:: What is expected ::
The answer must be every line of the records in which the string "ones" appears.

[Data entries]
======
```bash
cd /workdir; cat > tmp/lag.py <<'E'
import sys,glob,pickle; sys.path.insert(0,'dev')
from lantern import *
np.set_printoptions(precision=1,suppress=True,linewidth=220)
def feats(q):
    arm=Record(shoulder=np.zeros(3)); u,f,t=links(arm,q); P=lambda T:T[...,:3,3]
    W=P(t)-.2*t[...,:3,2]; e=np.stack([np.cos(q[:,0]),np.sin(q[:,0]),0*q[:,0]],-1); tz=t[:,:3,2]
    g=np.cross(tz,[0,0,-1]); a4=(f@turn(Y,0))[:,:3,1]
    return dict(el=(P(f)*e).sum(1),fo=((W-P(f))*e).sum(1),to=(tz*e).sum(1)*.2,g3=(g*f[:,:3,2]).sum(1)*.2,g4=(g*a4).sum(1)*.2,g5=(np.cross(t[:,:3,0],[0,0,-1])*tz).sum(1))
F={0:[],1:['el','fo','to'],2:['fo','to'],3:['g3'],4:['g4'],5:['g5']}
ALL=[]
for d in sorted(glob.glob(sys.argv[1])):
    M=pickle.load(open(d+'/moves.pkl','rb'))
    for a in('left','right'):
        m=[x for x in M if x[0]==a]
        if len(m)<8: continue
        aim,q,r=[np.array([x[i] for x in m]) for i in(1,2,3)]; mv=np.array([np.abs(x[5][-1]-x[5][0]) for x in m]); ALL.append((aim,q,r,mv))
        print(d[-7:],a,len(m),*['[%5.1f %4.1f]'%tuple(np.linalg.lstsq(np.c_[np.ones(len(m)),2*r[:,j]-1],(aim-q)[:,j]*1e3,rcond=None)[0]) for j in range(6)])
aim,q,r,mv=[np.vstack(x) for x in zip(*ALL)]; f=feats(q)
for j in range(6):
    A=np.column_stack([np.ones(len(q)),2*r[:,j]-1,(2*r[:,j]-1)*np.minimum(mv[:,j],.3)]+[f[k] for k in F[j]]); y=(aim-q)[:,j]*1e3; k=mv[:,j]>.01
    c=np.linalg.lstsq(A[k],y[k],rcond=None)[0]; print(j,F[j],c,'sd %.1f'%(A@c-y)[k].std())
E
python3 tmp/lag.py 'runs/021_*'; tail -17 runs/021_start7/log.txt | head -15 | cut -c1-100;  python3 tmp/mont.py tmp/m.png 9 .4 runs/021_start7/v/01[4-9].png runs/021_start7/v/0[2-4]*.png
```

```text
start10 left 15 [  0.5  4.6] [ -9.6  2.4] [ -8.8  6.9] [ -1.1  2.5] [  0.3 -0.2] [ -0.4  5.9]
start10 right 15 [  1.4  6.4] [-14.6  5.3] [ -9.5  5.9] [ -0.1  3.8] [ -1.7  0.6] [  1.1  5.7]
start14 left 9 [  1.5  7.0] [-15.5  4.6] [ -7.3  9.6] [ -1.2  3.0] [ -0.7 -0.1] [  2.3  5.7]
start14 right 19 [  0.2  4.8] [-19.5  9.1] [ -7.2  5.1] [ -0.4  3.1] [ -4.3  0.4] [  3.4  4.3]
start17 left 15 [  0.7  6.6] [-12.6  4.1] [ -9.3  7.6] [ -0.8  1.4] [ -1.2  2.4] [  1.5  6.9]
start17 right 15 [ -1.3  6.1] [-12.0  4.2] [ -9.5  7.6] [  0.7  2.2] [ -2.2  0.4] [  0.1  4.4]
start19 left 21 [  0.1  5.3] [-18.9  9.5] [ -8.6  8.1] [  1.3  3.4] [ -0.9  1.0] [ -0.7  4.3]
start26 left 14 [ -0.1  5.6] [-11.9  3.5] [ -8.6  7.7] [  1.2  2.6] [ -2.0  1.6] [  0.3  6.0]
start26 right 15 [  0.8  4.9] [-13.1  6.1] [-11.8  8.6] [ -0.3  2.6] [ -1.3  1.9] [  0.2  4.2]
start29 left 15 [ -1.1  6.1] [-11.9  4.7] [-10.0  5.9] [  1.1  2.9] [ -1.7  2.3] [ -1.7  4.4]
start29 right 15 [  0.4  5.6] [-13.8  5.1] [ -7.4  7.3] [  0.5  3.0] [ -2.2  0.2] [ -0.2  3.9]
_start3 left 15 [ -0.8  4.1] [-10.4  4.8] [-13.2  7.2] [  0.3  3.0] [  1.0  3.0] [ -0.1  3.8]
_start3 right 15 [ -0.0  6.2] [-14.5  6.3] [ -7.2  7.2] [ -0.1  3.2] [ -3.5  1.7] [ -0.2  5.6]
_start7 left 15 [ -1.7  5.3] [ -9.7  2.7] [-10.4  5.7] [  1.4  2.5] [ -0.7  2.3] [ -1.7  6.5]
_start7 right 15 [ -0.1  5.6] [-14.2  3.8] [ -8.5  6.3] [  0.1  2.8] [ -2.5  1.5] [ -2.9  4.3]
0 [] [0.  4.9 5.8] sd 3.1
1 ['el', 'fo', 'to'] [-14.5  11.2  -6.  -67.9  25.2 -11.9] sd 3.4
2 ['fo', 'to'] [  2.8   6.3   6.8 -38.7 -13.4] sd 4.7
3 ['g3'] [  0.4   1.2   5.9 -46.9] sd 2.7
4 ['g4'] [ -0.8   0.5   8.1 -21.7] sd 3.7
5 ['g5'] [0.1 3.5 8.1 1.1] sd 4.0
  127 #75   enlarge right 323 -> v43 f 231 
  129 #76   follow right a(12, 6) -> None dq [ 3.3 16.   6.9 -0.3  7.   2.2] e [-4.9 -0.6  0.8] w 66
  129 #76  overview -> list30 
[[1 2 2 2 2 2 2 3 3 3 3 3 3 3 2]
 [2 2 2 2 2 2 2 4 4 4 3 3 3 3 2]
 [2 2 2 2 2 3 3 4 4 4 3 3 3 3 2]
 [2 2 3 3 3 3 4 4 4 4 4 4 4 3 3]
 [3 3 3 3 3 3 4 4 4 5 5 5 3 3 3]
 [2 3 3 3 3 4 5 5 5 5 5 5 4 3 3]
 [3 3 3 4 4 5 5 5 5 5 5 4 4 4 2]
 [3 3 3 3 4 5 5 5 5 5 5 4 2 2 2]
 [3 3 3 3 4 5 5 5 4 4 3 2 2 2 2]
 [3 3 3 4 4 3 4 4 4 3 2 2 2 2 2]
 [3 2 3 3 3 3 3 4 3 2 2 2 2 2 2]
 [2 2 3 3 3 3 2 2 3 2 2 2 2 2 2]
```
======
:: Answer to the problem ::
        print(d[-7:],a,len(m),*['[%5.1f %4.1f]'%tuple(np.linalg.lstsq(np.c_[np.ones(len(m)),2*r[:,j]-1],(aim-q)[:,j]*1e3,rcond=None)[0]) for j in range(6)])
    A=np.column_stack([np.ones(len(q)),2*r[:,j]-1,(2*r[:,j]-1)*np.minimum(mv[:,j],.3)]+[f[k] for k in F[j]]); y=(aim-q)[:,j]*1e3; k=mv[:,j]>.01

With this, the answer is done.